Give tilde approximations for the following quantities:

a. N + 1

b. 1 + 1/N

c. (1 + 1/N )(1 + 2/N)

d. 2N³ + 15N² + N

e. lg(2N)/lg N

f. lg(N² + 1) / lg(N)

g. N¹⁰⁰/ 2^N

Please give explanations for your answers.

Solution

Tilde approximations. We use tilde approximations, where we throw away low-order terms that complicate formulas. We write ~ f(N) to represent any function that when divided by f(N) approaches 1 as N grows. We write g(N) ~ f(N) to indicate that g(N) / f(N) approaches 1 as N grows.

a.
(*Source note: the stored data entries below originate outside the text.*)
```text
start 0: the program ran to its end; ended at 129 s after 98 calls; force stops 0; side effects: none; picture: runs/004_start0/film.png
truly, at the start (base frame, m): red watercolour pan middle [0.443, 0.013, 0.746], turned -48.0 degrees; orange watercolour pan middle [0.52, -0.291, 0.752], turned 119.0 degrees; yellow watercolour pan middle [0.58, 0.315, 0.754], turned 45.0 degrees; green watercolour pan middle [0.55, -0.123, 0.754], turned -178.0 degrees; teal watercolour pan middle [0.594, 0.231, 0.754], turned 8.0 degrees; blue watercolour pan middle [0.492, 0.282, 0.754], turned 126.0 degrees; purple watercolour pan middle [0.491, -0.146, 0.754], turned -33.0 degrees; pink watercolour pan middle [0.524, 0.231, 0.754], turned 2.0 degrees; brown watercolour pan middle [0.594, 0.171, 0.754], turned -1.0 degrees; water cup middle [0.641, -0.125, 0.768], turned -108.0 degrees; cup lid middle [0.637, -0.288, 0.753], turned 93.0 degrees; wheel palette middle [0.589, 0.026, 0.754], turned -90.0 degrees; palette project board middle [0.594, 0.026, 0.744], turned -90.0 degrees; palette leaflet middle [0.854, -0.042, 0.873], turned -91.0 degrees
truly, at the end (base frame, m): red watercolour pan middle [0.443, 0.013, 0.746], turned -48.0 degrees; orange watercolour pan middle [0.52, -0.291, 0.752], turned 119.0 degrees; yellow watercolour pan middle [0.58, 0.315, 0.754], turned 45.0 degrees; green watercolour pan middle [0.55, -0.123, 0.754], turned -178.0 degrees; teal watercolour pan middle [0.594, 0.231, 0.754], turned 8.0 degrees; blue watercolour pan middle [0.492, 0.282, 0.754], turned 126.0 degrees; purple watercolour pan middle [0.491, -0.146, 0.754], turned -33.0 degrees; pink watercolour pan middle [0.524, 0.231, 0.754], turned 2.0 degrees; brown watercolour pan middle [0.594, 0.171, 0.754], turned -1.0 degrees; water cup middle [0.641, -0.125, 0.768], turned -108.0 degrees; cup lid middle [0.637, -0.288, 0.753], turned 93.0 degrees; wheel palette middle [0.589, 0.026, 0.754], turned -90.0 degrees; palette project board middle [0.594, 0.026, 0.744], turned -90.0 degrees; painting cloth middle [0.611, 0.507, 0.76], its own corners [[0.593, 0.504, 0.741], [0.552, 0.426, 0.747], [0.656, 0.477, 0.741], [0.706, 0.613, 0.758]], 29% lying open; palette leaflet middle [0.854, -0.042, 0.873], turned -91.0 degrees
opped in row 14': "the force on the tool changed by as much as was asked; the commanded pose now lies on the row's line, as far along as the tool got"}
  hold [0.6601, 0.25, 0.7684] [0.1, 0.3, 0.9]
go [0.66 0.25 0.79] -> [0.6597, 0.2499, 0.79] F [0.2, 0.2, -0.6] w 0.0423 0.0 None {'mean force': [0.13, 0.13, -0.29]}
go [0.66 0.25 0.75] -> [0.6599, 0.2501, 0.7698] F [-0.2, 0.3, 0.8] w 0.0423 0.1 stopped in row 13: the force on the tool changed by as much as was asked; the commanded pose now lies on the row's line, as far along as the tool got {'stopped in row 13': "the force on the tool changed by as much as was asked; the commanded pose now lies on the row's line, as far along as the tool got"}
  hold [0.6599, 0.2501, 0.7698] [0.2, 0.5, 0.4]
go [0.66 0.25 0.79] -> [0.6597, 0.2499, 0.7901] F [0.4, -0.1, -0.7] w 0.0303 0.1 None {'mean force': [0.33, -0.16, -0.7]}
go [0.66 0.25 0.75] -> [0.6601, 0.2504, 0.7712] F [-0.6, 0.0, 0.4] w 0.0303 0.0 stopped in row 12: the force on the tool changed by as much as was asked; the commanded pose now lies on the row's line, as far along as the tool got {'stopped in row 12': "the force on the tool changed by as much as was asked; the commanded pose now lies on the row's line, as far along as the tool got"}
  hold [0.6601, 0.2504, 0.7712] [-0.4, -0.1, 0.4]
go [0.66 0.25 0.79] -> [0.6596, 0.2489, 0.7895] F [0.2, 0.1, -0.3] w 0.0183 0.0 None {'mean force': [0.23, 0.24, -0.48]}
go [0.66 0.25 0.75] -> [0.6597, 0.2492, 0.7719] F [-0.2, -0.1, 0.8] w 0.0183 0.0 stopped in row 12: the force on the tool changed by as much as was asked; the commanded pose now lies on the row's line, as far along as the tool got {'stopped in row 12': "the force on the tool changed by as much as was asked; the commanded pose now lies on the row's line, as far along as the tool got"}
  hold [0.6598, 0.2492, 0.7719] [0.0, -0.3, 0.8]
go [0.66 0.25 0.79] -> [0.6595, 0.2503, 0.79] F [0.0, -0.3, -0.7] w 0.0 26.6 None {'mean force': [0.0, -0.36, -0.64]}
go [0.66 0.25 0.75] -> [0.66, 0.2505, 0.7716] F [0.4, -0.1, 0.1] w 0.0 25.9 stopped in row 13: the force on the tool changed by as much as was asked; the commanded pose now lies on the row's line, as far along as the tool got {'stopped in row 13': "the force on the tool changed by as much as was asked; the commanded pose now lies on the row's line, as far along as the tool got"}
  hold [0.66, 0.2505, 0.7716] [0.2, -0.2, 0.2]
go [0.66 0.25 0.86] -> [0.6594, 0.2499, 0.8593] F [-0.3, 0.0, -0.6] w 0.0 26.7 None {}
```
N + 1
   Tild approximations = N (N > 1)

b. 1 + 1/N
   Tild approximations = 1 (1 > 1/N)

c. (1 + 1/N )(1 + 2/N)
   = 1 + 2/N + 1/N + 2/N^2

   Tild approximations = 1 (because 1 > (2/N, 1/N, 2/N^2))

d. 2N^3 + 15N^2 + N
   Tild approximations = 2N^3 (because 2N^3 > 15N^2, N)

e. lg(2N)/lg N
   = (lg2 + lgN)/lgN (lg(xy) = lgx + lgy)
   = lg2 + 1

   Tild approximations = 1 (1 > lg2)

f. lg(N^2 + 1) / lg(N)

   Tild approximations = lg(N^2 + 1) / lg(N)

g. N^100/ 2^N
   Tild approximations = N^100/ 2^N